Liz Truss to freeze energy bills at £2,500 a year average, funded by borrowing

PM announces £150bn scheme and resumption of fracking as she pledges to tackle root causes of crisis

Liz Truss has set out plans to freeze energy bills at an average of £2,500 a year for two years, as part of a package of support for homes and businesses that marks one of the biggest government interventions since the financial crisis.

In her first big act as prime minister, Truss said the government would fund the scheme to reduce the unit cost of energy through increased borrowing. The initiative is forecast to involve the transfer of £150bn in taxpayer funds to energy suppliers to make up the difference between what they pay for power in the wholesale markets, and the capped consumer price. Whitehall sources said official estimates would not come until a fiscal statement from the chancellor, Kwasi Kwarteng, expected later this month.

Truss will temporarily remove green levies worth about £150 a year on average from household bills. Her scheme will cover England, Scotland and Wales, but something similar is expected to follow in Northern Ireland.


Truss also announced schemes she said would increase energy resilience, including launching a new round of about 100 new oil and gas licences and lifting the moratorium on fracking for shale gas, as well as accelerating new sources of energy supply, including nuclear, wind and solar.

The prime minister said the average household would save £1,000 in total from October because of the price reduction, added on top of the £400 discount previously announced under Boris Johnson.

In a chaotic, much-interrupted speech to the Commons on Thursday morning, Truss said: “This government is moving immediately to introduce a new energy price guarantee that will give people certainty on energy bills, it will curb inflation and boost growth.

“This will save a typical household £1,000 a year. It comes in addition to the £400 energy bills support scheme. This guarantee supersedes the Ofgem price cap and has been agreed with energy retailers.”

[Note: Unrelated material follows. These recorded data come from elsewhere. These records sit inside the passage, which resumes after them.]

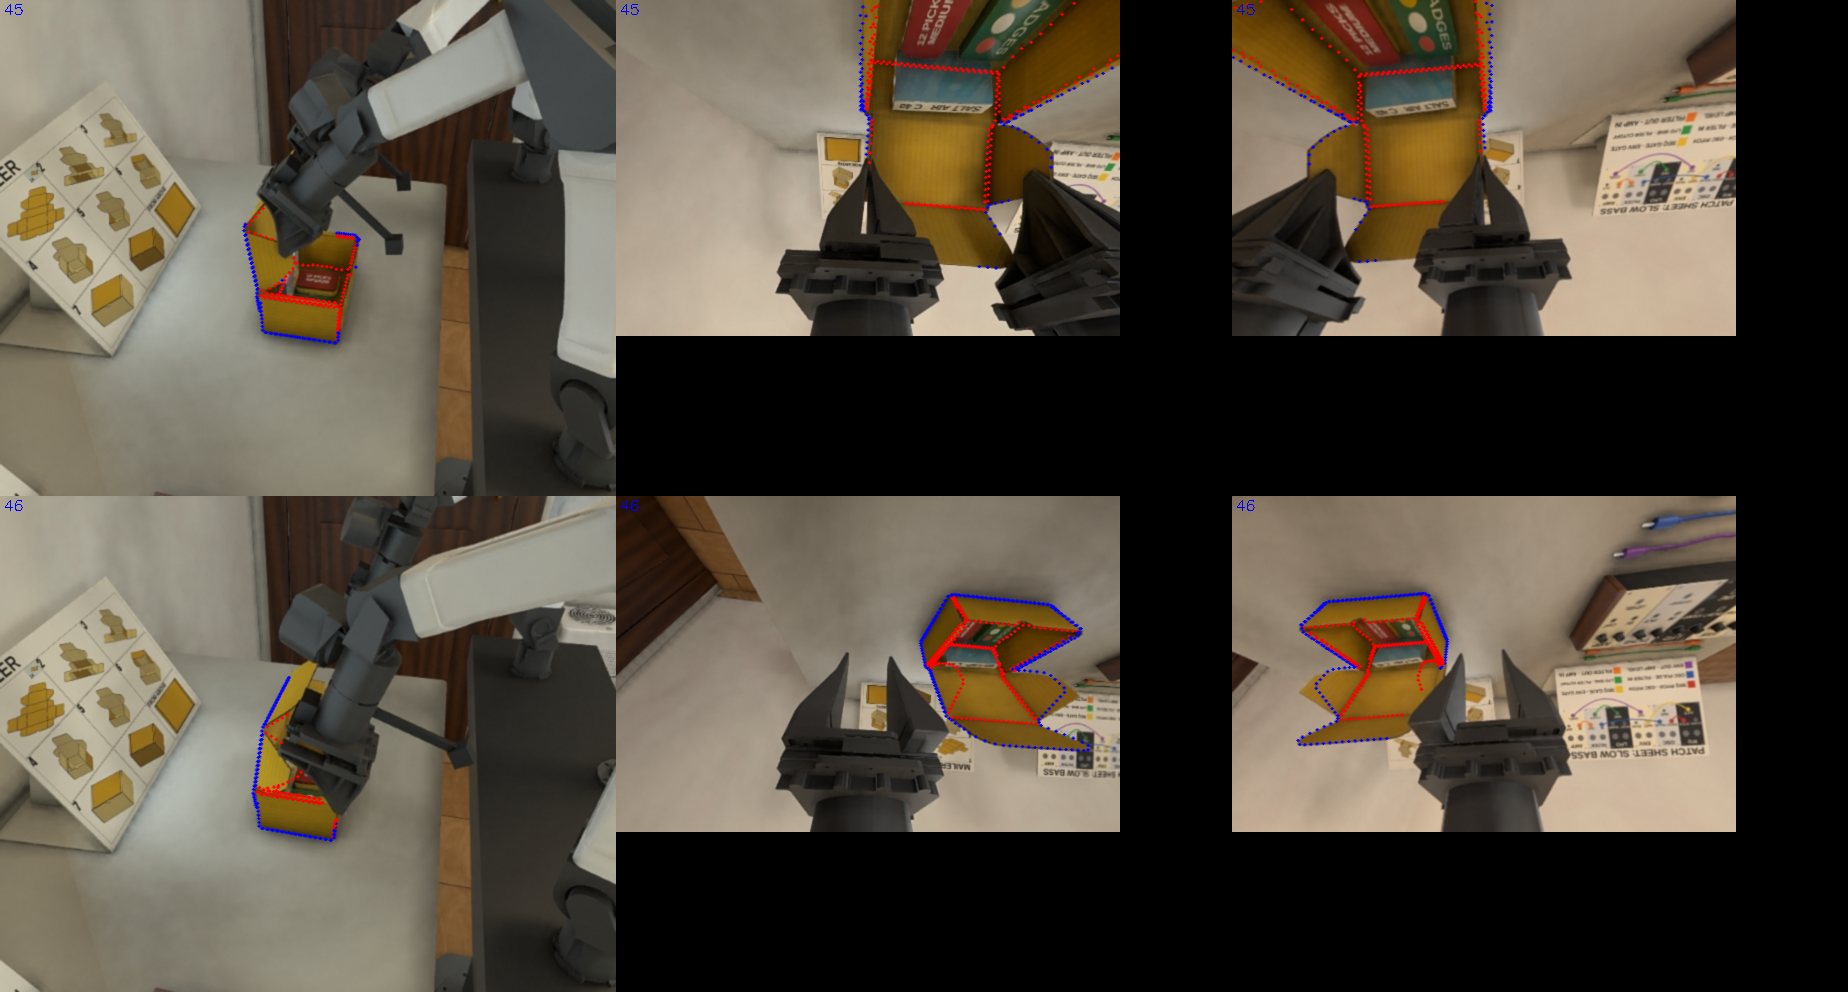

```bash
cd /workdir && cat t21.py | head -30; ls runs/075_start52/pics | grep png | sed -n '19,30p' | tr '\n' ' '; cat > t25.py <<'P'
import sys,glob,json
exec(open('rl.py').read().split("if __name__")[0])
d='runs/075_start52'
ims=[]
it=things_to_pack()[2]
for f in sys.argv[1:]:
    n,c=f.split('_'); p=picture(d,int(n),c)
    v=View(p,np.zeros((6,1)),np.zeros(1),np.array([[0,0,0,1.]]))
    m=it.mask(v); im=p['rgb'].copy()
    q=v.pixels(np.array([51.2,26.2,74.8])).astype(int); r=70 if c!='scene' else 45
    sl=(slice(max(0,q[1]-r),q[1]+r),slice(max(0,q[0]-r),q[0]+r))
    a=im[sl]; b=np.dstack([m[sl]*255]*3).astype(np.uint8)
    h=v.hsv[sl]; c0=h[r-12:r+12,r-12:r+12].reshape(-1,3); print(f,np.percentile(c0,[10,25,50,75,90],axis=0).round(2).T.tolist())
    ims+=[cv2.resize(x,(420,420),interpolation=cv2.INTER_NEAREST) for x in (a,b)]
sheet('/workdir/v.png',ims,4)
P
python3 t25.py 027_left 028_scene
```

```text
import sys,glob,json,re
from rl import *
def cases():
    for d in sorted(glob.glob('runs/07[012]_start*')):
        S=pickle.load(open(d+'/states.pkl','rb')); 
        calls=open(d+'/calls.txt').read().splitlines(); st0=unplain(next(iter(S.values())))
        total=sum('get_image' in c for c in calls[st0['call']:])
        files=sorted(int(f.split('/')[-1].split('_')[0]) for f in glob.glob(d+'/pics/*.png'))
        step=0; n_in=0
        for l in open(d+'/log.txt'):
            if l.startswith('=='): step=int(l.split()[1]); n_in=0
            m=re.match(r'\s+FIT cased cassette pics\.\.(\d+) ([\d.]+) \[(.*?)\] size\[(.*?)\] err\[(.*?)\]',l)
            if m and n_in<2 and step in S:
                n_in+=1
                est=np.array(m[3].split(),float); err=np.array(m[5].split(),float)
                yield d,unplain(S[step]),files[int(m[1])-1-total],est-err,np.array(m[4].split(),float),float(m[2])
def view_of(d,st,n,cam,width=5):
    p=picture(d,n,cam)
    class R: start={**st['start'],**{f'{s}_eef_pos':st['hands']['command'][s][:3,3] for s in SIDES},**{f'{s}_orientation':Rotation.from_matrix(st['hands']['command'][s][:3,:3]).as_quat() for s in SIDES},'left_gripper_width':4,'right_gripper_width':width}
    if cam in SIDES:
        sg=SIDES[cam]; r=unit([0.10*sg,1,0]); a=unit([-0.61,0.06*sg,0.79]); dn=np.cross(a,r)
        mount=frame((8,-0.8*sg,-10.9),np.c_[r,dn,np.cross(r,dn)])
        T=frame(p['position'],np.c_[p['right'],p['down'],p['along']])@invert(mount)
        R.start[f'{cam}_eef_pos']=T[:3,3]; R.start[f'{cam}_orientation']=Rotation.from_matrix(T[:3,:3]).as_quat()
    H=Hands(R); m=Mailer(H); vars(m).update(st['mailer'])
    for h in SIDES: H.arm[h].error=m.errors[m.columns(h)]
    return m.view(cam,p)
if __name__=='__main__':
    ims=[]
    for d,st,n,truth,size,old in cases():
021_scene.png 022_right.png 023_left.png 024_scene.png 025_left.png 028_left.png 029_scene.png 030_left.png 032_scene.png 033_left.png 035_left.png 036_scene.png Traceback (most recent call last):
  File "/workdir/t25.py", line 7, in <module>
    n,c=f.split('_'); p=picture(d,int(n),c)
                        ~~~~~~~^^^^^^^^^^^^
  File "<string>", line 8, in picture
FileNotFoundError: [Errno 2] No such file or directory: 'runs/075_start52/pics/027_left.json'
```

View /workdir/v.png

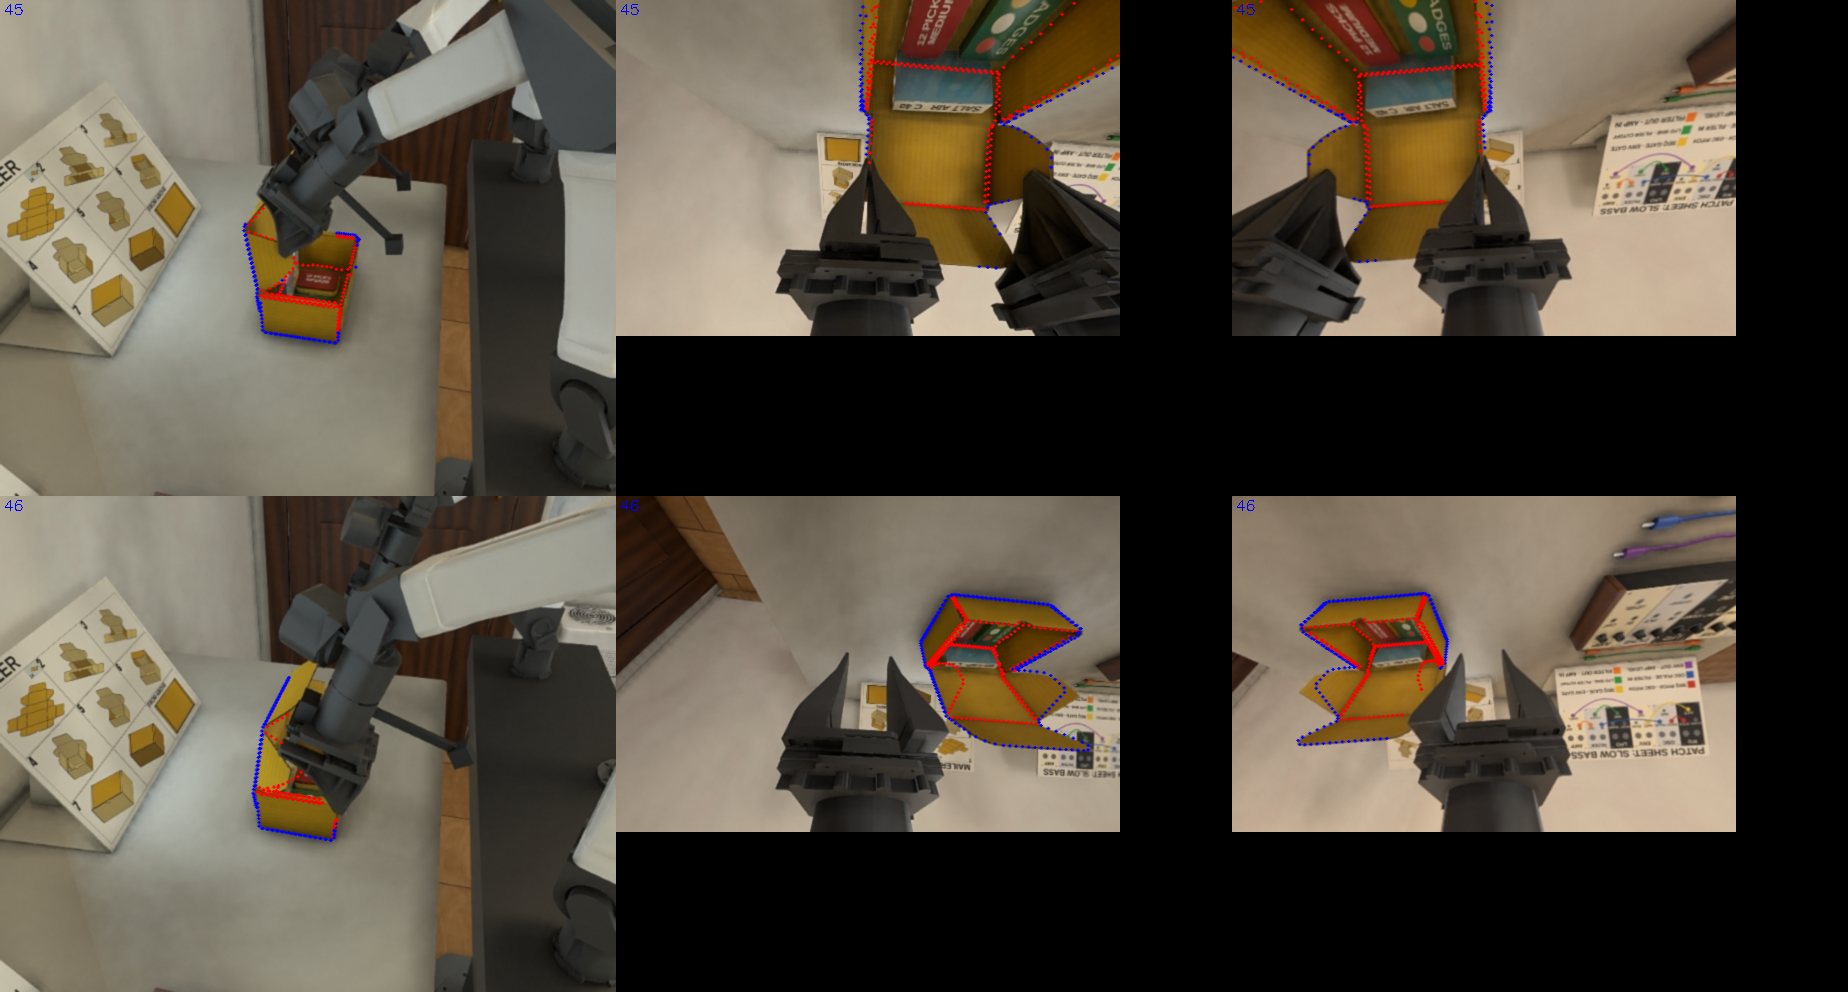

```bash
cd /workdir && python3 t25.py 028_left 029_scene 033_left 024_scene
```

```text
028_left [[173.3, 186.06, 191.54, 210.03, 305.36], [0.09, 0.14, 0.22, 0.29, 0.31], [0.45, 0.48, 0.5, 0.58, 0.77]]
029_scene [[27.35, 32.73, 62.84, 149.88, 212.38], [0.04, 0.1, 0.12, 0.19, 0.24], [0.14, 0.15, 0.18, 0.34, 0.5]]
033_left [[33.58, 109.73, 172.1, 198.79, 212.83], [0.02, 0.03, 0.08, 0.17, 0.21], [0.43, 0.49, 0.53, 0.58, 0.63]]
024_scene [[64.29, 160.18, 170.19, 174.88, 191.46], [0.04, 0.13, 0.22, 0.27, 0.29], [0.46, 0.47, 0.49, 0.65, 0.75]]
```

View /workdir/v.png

For businesses and public sector bodies such as schools and charities, a sixth-month scheme will offer what was termed “equivalent support” to that for households, with a review in three months about how it could be better targeted.

However, Truss stopped short of asking consumers and businesses to cut back on their energy use amid fears over blackouts this winter. Some European governments have enforced energy rationing since Russia began cutting gas supplies.

She also ruled out paying for the scheme by extending a windfall tax on energy on the super-profits of energy suppliers.

Responding for Labour, Keir Starmer condemned the decision fund the entire bailout through more government borrowing rather than raising new taxes.

“The prime minister is opposed to windfall taxes,” he said. “She wants to leave these vast profits on the table with one clear and obvious consequence: the bill will be picked up by working people.”

He also condemned a lack of action on insulating homes, and the focus instead on oil and gas, saying “doubling down on fossil fuels is a ludicrous answer to a fossil fuel crisis”.

Starmer said: “I’m afraid fracking and a dash for gas in the North Sea will not cut bills. Nor will they strengthen our energy security. But they will drive a coach and horses through our efforts to fight the looming climate crisis.”

The decision to renew fracking is likely to be controversial. The practice was stopped in 2019 after concern about the extent of earth tremors caused.

A British Geological Survey report into fracking, which was commissioned by the then business secretary, Kwasi Kwarteng, earlier this year, suggested “more drilling is required to establish data on shale resources and seismic impacts”.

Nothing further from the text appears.